Landing customers at network nodes creates compounding returns. One successful deployment opens doors to everyone that customer influences.

The Event Strategy

If distribution happens through networks, be where networks gather. “Events are always really good for us,” Marc notes. Not for booth presence or lead scanning—for face-to-face relationship building where the network is physically assembled.

Events serve multiple functions. They’re where you identify the nodes. Where you build relationships with those nodes. And where successful customers can organically share their experience with peers.

The ROI calculation looks different in network markets. You’re not measuring cost per lead. You’re measuring relationship depth and network access.

Marketing as Sales Enablement

When distribution runs through networks, marketing’s job transforms. “Marketing team’s job then is really to enable them and to give customer prospects a reason to spend some time with us because they’re just so busy,” Marc explains. “The challenge is typically getting in the room.”

This led to unusual tactics. Physical video mailers with built-in screens worked exceptionally well. At $30-50 per unit, they’re expensive compared to digital ads. But when each unit targets a network node and one conversion opens up dozens more prospects, the economics work.
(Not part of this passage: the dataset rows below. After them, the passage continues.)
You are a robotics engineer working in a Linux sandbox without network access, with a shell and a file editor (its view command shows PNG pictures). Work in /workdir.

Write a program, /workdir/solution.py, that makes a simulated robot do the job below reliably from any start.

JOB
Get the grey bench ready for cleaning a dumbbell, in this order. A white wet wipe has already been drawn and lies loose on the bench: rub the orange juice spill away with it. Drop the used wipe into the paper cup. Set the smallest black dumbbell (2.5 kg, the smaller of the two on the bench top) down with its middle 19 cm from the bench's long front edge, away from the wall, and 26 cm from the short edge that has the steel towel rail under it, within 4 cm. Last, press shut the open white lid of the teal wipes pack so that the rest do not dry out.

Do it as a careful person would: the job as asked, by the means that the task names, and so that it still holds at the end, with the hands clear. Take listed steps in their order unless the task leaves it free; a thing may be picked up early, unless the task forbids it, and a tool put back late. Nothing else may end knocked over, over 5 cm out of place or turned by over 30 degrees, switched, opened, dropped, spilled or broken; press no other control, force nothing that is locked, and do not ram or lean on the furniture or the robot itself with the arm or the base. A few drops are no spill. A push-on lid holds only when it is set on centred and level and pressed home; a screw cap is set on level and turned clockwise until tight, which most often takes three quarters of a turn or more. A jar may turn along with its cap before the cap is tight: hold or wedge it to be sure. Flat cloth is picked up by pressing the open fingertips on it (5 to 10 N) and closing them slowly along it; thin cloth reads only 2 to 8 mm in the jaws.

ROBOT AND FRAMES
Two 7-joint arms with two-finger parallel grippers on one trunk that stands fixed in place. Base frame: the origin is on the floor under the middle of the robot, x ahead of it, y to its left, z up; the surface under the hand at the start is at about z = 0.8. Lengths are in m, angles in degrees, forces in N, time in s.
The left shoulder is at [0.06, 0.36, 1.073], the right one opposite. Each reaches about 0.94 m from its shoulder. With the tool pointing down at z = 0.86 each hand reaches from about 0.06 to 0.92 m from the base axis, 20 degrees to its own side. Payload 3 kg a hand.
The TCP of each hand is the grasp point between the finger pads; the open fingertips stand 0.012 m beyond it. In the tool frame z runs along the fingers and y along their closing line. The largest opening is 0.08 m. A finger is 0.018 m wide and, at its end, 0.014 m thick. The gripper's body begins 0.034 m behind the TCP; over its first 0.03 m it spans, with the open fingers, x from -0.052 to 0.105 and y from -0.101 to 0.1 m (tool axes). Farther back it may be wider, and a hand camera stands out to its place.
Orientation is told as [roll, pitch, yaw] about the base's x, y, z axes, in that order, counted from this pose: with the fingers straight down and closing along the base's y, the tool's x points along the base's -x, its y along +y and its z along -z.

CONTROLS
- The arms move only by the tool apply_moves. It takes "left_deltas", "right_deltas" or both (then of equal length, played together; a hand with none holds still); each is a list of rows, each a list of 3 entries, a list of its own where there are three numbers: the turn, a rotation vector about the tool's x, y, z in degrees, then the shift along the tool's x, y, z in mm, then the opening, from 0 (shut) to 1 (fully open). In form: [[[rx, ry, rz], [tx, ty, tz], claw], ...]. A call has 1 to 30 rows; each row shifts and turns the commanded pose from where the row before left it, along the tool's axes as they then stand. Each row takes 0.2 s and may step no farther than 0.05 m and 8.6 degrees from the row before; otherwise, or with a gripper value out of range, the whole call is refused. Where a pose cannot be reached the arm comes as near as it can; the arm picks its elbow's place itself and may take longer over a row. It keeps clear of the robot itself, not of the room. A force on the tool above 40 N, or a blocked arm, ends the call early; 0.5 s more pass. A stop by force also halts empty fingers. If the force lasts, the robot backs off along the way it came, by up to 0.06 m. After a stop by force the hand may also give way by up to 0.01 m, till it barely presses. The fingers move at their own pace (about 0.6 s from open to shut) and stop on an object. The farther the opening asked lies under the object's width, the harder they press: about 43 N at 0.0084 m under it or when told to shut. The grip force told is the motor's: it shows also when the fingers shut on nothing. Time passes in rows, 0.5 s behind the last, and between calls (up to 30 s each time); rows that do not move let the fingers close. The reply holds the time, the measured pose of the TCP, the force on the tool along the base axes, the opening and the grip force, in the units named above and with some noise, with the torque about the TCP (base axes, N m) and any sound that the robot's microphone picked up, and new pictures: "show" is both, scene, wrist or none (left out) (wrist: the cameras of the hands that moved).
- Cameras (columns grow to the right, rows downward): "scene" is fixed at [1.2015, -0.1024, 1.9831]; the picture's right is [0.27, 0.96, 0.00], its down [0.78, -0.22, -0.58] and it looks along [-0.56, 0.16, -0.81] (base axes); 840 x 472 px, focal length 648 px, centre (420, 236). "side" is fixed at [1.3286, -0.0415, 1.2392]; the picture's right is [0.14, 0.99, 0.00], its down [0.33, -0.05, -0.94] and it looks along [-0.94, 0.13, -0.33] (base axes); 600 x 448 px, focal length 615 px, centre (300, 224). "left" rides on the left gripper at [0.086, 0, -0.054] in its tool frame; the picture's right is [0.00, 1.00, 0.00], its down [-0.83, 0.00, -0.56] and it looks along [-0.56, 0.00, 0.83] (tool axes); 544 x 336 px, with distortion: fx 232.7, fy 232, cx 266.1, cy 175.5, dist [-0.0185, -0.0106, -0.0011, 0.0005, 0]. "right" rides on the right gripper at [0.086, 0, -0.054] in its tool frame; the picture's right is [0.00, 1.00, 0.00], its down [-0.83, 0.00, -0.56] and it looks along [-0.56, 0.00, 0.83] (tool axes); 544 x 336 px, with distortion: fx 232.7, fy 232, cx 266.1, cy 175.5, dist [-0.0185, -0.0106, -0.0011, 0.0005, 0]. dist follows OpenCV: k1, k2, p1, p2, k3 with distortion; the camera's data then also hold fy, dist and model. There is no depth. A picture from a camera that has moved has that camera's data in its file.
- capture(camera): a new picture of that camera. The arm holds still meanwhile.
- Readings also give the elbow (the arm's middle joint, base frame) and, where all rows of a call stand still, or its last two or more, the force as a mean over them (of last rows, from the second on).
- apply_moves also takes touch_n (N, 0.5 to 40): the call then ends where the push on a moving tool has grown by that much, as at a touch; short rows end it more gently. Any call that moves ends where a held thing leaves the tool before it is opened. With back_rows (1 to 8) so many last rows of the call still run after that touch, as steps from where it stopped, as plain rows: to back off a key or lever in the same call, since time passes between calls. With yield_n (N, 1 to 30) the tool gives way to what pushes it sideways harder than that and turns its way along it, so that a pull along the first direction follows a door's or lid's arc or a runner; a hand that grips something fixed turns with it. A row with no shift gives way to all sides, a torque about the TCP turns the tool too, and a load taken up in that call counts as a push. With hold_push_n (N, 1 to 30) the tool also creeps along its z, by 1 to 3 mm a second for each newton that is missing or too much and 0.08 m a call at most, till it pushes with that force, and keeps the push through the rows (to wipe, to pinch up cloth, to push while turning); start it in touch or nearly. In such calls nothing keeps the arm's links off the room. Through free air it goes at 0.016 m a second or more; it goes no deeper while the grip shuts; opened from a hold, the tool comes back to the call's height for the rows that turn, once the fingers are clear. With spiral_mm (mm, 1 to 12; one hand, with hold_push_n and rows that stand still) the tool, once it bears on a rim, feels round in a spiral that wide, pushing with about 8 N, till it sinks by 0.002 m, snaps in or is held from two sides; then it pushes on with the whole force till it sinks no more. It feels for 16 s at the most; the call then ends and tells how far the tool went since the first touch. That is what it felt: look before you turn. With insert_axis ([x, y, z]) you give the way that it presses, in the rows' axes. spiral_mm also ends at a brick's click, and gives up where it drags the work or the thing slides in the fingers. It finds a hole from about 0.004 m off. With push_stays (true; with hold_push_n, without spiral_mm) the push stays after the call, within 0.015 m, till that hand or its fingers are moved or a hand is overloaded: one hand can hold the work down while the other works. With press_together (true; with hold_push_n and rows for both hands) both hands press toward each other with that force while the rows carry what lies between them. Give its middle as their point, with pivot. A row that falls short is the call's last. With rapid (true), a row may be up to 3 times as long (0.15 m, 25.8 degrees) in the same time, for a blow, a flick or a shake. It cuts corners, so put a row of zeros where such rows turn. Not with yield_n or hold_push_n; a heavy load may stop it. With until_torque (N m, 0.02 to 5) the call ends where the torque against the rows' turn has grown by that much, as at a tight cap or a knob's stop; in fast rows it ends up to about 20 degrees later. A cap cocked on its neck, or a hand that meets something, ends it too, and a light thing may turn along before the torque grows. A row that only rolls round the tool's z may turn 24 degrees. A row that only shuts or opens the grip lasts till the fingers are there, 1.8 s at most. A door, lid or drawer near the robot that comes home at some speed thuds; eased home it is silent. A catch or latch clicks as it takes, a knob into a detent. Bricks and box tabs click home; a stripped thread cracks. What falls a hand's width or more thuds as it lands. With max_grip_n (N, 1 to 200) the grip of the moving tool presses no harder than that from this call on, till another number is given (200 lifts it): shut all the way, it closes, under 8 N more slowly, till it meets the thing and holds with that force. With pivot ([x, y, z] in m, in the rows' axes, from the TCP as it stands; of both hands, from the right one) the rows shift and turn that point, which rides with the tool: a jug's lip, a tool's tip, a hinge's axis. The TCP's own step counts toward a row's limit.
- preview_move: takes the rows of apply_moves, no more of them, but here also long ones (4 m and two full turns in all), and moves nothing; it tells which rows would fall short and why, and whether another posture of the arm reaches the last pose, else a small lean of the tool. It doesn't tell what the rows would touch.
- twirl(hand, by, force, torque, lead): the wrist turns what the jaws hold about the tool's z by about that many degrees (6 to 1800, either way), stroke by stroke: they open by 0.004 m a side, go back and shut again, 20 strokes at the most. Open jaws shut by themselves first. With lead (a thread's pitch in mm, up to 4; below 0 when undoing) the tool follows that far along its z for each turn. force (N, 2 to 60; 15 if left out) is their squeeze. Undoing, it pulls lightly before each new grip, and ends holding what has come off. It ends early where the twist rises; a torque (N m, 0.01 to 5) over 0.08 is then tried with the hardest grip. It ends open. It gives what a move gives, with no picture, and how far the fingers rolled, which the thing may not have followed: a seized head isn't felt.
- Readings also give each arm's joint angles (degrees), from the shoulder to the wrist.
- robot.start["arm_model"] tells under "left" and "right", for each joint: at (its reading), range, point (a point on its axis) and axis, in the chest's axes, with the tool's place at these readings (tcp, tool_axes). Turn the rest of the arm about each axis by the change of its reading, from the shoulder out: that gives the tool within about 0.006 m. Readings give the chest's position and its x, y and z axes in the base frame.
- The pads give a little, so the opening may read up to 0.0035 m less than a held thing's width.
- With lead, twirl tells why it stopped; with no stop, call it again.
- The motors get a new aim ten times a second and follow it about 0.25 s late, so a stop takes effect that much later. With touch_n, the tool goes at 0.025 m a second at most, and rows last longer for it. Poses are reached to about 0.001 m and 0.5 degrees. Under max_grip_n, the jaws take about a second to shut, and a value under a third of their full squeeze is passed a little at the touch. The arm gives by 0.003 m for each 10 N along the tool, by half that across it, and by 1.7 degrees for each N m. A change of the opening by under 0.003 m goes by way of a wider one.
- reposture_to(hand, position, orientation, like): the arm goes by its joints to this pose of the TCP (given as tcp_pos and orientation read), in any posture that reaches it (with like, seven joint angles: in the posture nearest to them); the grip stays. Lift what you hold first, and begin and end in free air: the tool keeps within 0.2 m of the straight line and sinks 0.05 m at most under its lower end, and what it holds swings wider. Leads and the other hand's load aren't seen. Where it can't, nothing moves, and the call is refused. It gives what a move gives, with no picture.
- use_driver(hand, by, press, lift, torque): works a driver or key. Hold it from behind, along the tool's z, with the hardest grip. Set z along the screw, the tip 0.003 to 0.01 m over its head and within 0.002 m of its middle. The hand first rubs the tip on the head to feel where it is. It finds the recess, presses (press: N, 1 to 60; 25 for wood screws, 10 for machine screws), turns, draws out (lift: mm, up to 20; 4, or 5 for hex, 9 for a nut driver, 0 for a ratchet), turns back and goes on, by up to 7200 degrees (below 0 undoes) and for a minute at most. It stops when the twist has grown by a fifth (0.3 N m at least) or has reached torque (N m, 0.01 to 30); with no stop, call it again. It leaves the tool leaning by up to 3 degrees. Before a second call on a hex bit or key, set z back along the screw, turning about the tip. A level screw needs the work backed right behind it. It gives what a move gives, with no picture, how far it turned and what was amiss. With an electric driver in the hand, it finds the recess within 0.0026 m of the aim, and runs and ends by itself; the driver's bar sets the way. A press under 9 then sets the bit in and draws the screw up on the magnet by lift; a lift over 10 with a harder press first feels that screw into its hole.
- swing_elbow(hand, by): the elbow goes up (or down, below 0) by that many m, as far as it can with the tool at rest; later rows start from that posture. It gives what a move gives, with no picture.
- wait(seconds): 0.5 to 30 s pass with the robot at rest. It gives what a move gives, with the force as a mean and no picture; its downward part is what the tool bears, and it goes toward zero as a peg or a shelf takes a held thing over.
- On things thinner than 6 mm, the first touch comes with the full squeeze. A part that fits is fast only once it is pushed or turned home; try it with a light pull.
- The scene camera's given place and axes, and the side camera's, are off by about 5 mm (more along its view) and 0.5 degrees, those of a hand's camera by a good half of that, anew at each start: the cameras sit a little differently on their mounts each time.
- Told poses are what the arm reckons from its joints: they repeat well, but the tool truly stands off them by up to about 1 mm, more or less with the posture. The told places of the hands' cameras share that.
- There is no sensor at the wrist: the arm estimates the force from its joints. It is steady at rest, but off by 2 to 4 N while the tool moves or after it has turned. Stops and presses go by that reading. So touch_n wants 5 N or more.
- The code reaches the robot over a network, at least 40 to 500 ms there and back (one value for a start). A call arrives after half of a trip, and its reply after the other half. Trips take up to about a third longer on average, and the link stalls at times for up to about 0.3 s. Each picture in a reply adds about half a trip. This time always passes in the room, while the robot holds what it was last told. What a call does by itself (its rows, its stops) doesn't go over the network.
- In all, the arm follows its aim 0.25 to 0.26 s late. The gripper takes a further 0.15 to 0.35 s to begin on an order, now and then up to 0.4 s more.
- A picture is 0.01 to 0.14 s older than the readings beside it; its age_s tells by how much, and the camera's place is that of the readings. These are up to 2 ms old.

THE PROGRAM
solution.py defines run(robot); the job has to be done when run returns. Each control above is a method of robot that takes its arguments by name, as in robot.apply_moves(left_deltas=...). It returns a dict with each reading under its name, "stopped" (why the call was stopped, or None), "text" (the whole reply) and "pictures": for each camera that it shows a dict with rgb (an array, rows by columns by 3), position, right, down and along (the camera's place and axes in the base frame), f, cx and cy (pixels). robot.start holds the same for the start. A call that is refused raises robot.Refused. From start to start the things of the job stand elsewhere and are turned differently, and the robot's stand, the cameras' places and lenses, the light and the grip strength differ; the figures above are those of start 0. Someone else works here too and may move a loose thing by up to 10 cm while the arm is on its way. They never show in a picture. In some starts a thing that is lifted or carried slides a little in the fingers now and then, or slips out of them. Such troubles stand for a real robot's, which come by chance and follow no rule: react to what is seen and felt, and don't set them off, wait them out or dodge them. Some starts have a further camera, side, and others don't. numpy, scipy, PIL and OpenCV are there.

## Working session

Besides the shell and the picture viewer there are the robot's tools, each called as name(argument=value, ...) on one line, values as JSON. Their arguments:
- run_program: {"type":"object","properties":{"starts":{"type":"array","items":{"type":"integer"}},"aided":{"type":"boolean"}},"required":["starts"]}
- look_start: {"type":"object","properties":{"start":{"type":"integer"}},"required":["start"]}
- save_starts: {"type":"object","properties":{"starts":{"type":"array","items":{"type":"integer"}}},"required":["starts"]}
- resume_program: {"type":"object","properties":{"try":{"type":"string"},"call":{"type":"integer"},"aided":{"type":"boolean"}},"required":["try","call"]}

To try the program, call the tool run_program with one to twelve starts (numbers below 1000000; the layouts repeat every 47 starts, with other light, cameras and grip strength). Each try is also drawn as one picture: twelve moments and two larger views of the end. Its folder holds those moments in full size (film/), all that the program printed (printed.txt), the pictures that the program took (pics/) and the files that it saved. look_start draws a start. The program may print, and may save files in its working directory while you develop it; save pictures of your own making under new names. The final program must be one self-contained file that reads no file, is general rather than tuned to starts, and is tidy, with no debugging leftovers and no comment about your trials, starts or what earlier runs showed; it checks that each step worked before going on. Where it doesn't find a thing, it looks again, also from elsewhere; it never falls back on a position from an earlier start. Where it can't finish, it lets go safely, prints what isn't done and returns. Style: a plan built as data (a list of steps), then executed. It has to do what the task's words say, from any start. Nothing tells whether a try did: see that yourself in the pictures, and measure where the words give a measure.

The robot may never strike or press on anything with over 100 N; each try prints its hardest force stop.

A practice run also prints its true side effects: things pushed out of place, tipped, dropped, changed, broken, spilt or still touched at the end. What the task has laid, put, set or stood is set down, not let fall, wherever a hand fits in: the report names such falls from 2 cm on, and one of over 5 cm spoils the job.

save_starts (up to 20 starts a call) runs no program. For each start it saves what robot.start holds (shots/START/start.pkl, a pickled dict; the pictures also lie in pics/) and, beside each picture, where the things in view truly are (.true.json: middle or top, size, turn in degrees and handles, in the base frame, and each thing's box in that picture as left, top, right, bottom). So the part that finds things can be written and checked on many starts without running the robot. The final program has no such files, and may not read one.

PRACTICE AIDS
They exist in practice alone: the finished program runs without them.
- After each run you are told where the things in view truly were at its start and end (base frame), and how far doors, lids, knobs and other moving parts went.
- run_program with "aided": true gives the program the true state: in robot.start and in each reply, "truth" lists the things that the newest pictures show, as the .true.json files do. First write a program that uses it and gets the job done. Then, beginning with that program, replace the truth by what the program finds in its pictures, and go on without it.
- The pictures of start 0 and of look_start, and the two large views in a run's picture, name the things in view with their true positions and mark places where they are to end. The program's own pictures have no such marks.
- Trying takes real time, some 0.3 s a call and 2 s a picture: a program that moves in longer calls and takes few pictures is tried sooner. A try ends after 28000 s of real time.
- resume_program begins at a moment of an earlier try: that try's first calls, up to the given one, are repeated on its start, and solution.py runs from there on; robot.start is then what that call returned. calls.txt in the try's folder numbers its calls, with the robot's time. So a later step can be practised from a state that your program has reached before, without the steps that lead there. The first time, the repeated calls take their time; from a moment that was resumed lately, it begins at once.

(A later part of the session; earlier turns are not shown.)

The principle: in network markets, optimize for depth not breadth.

The Patience Requirement

Network distribution is slower than paid acquisition. There’s no performance marketing lever to pull for pipeline this quarter. “It’s going to take longer than it would be if were kind of PLG style motion where we could draw up demand and through ad sales or whatever,” Marc acknowledges. “But its much more efficient for us in the long run.”

The tradeoff is efficiency and defensibility. Once you establish position in a trust network, competitors face the same slow climb. Your successful customers become barriers to entry.

When Network Distribution Works

The strategy makes sense when the industry is relationship-dense, decision makers know each other, purchase decisions involve high risk, implementation requires significant change, and contract values justify high-touch investments.

Higharc hits all of these. If you’re selling low-ACV software to dispersed buyers, paid acquisition works better. But for high-stakes software in tight networks, treating the market as a graph changes everything.

The Underlying Mental Model

The shift from funnel to network isn’t just tactical—it’s conceptual. Funnels optimize for conversion rates at each stage. Networks optimize for propagation through trusted relationships.

In funnels, you manufacture demand. In networks, you tap into existing trust. In funnels, you scale through paid acquisition. In networks, you scale through successful deployments. In funnels, customers are endpoints. In networks, customers are distribution nodes.

Marc’s approach to homebuilding distribution reveals the pattern. When markets operate as trust networks, your entire GTM motion—from customer selection to success investment to marketing tactics—must align with how trust propagates through those networks. Fight the network topology and you waste resources. Work with it and you build compounding advantages competitors can’t easily overcome.

For founders in tight-knit industries, the lesson is clear: stop treating your market like a funnel. Map it as a network. Find the trust nodes. Build case studies at those nodes. Let the network distribute for you.